WHS trends in 2022 Australia
22 February 2022
How time flies! It’s nearly 12 months since we started Ashurst Risk Advisory, working with Lea Constantine and the Ashurst Legal WHS team to build our legal led consulting model.
The four trends are relevant to all organisations. They require careful risk assessments and consideration of their growing impact, not only to your people's health and safety, but also to the organisation's productivity, performance, compliance with law, brand and reputation, and its bottom-line.
Covid-19 and its effect on organisations and their people has meant WHS is a priority risk for all employers, and across all industries. A failure by some leaders to assess, consult and/or minimise WHS risk through an effective hierarchy of controls (or making poor personal decisions) has led to some executives and directors being called out in the media, damaging individual and corporate reputations and brands.
Here are the top 4 WHS risks to look out for in 2022.
Throughout 2022, organisation's Boards and executives will face a multitude of strategic challenges. Top of the list is the global labour shortage. Australia finds itself dealing with the effects of negative net migration and prolonged closed borders.
Organisations are now grappling with attracting and retaining top talent in a highly competitive global marketplace. Executives must also focus on re-training their workforce with the digital capability required to successfully execute their transformation agenda and succeed in the current environment.
Whilst the Covid-19 pandemic forced executives to execute digital transformation rapidly, this also introduced additional cyber security risks that are quickly becoming the norm for Boards and executives to monitor, assess and remediate. Next on the agenda for executives is understanding how to build a high performing and productive workforce, which will likely see many iterations over the next three to five years until the 'sweet spot' is found. Finally, as if these challenges weren't enough, the rising social discourse demands Boards and executives address critical issues such as climate change and inequality.
Each of these challenges and the legal risks surrounding them is not an 'of the moment' issue. They will persist over the next three to five years, bringing enormous performance and productivity pressures for Boards and executives at the individual and organisational level.
Boards and executives must be cognitively healthy and 'firing all on cylinders' to meet the challenges they face. Yet, we know few of them rarely stop to ask themselves three fundamental questions:
1) How cognitively healthy is my C-Suite?
2) How cognitively healthy are the top 10% of my leader’s brains when they turn up to work each day?
3) What can I do to maximise the cognitive health, performance and productivity of my top leaders?
"…Our most recent national survey conducted in 2018 showed that sexual harassment in Australian workplaces is widespread and pervasive. One in three people experienced sexual harassment at work in the past five years.
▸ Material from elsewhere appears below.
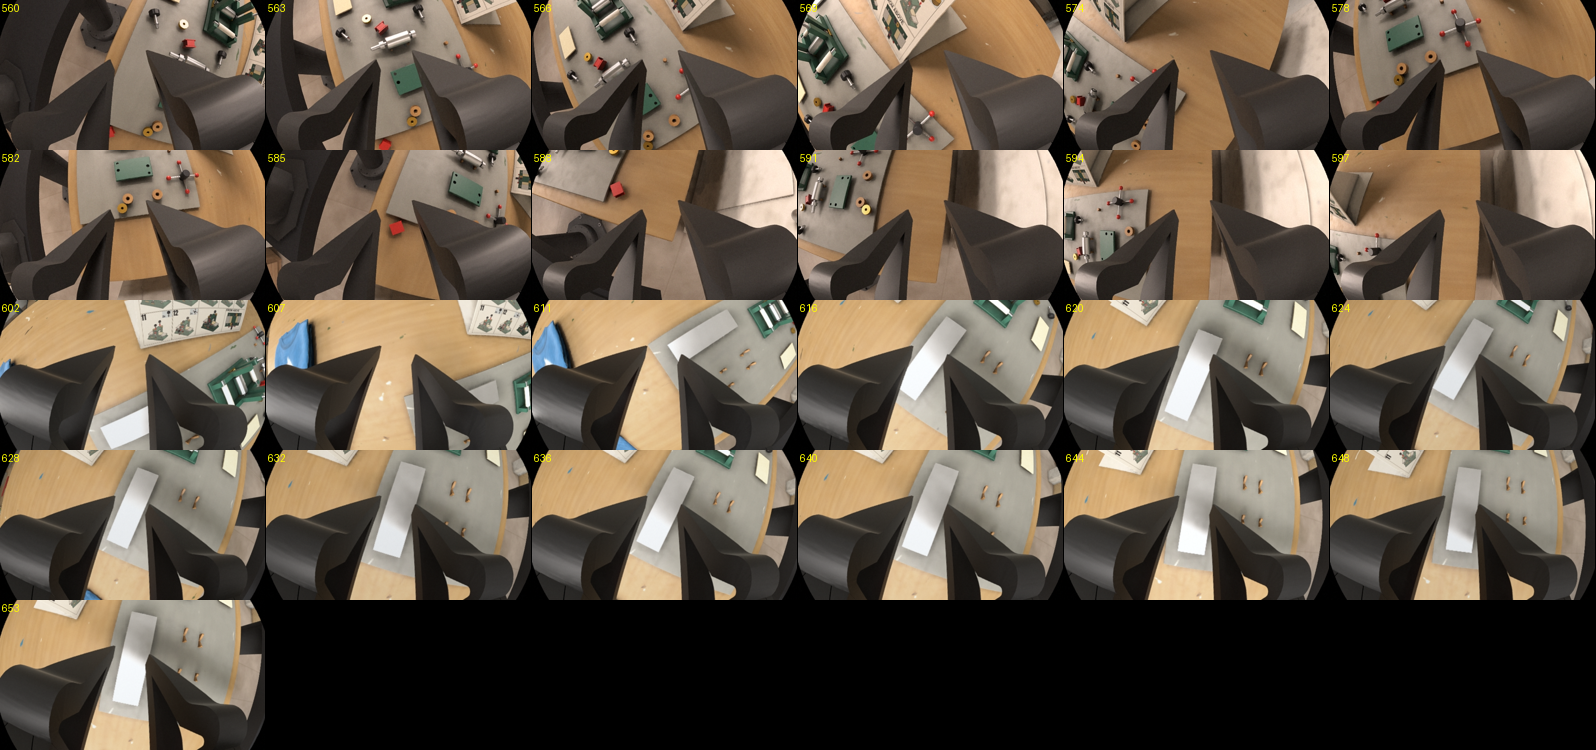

Underpinning this aggregate figure is an equally shocking reflection of the gendered and intersectional nature of workplace sexual harassment. As the 2018 National Survey revealed, almost two in five women (39%) and just over one in four men (26%) have experienced sexual harassment in the workplace in the past five years. Aboriginal and Torres Strait Islander people were more likely to have experienced workplace sexual harassment than people who are non-Indigenous (53% and 32% respectively).
Sexual harassment is not a women’s issue: it is a societal issue, which every Australian, and every Australian workplace, can contribute to addressing.
Workplace sexual harassment is not inevitable. It is not acceptable. It is preventable…" (Quote from Kate Jenkins, Sex Discrimination Commissioner's Respect@Work report)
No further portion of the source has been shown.